During the brief August 2008 war, Russia destroyed much of Georgia's military infrastructure and occupied the two territories. Georgia has protested fiercely, claiming that Russia is trying to annex the regions.

Only Venezuela, Nicaragua and the South Pacific island nation of Nauru have followed Russia's example and recognized both regions as independent states, while the rest of the world considers them part of Georgia.

Russia has since taken steps to establish long term military bases close to the territories' borders with Georgia proper, and Saakashvili said it has been building up its artillery there, posing a menacing threat to Georgia. In the interview, Saakashvili appealed for more western support, saying western involvement in the region is his country's best defense.

"We are not asking for an American troop presence," he said. "We are asking for an American political, economic and security presence."

South Ossetia's border is a mere 30 miles from Georgia's capital, Tbilisi.

News of the uranium seizure emerged during last week's nuclear security summit in Washington, which was hosted by President Barack Obama and that Saakashvili attended. It was first reported by Britain's The Guardian newspaper.

Obama has pointed to Russian cooperation as essential to his goal of securing all of the world's nuclear materials within four years. At the summit, Russia and the U.S. signed a deal to dispose of tons of weapons-grade plutonium.

But Saakashvili said Wednesday that under Russian control, Georgia's two breakaway regions have become havens for nuclear smugglers.

"If you are legally in occupation then you are responsible for controlling proliferation," he said.

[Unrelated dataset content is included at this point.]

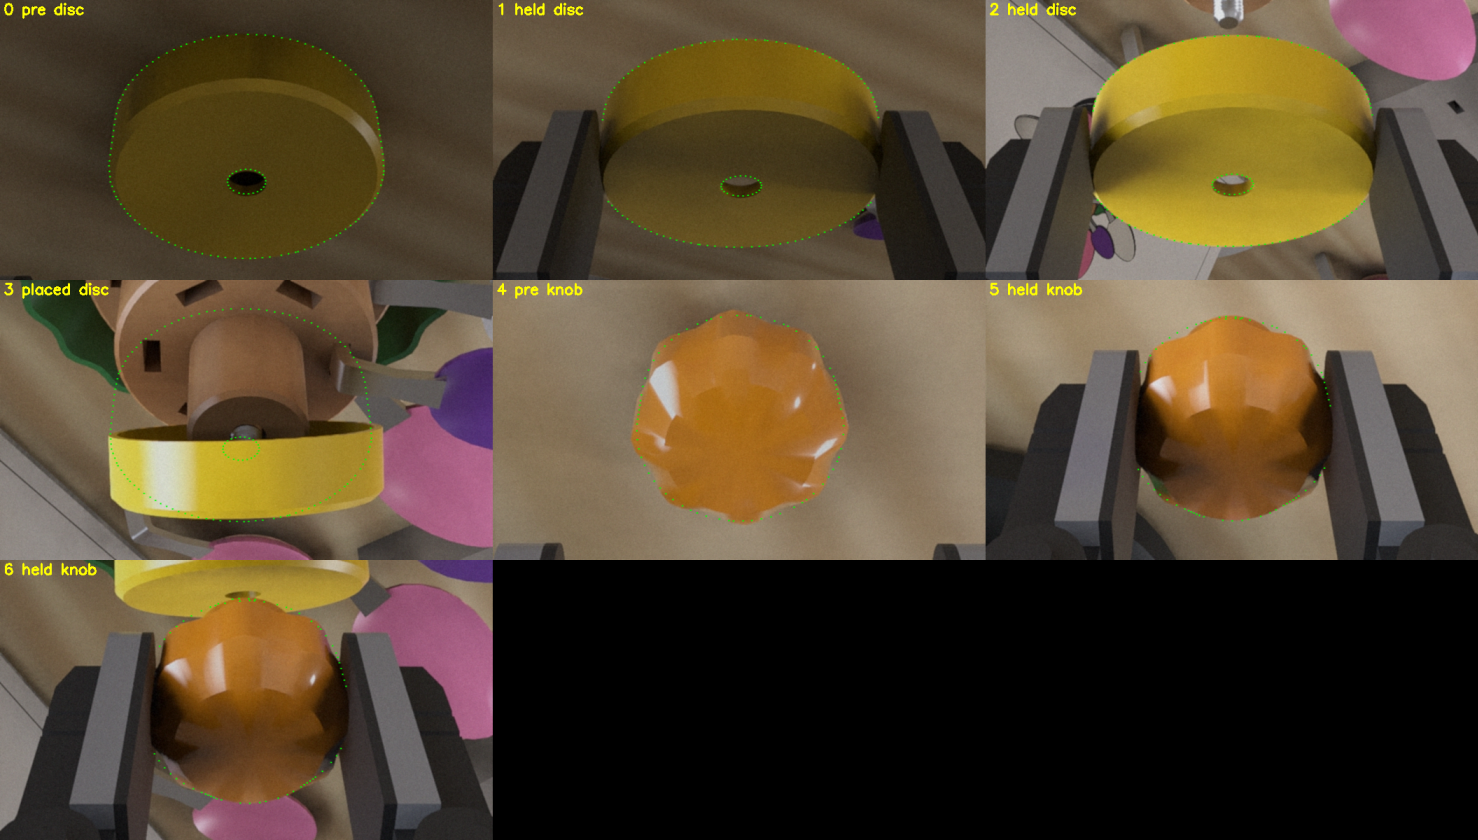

He pointed to a 2006 sting stemming from an investigation in South Ossetia as evidence of the smuggling problem in the breakaway republics. In that instance, Georgian authorities arrested four people accused of trying to sell a small quantity of highly enriched uranium.

Saakashvili also said that Russia's military buildup in the breakaway regions are a threat to his country's security, noting that Russia has "not only the ability, but the intention to depose our government."

"Russia is involved in geopolitical games all around us," he added. "Vladimir Putin has never given up on the threat to restore some sort of Soviet Union."

In one incident in July that was never disclosed, Saakashvili said, a Russian commander upset over an officer's defection from the breakaway territories to Georgia ordered Russian tanks 10 miles into Georgia proper. He said that there have been at least three defections of Russian officers to Georgia since the war.

Saakashvili said U.S.-Georgian relations have not suffered from the Obama administration's efforts to improve relations with Russia. He said he has been pleased by the administration's public support of Georgian sovereignty and steps to boost economic cooperation and trade.

Saakashvili warned that Georgia is a test case for whether former Soviet countries can assert their independence from Russia and integrate with the West. He said that Georgia was still looking toward NATO membership, despite the apparent reluctance of many member countries to expand the security alliance toward Russia.

"The international situation in this region cannot be static," he said. "Either the West will expand eastward or hard-liners in Moscow will expand westward."

Saakashvili added that he thinks that Russia is currently too tied down with its own internal problems including unrest in the North Caucasus to make a move militarily against Georgia.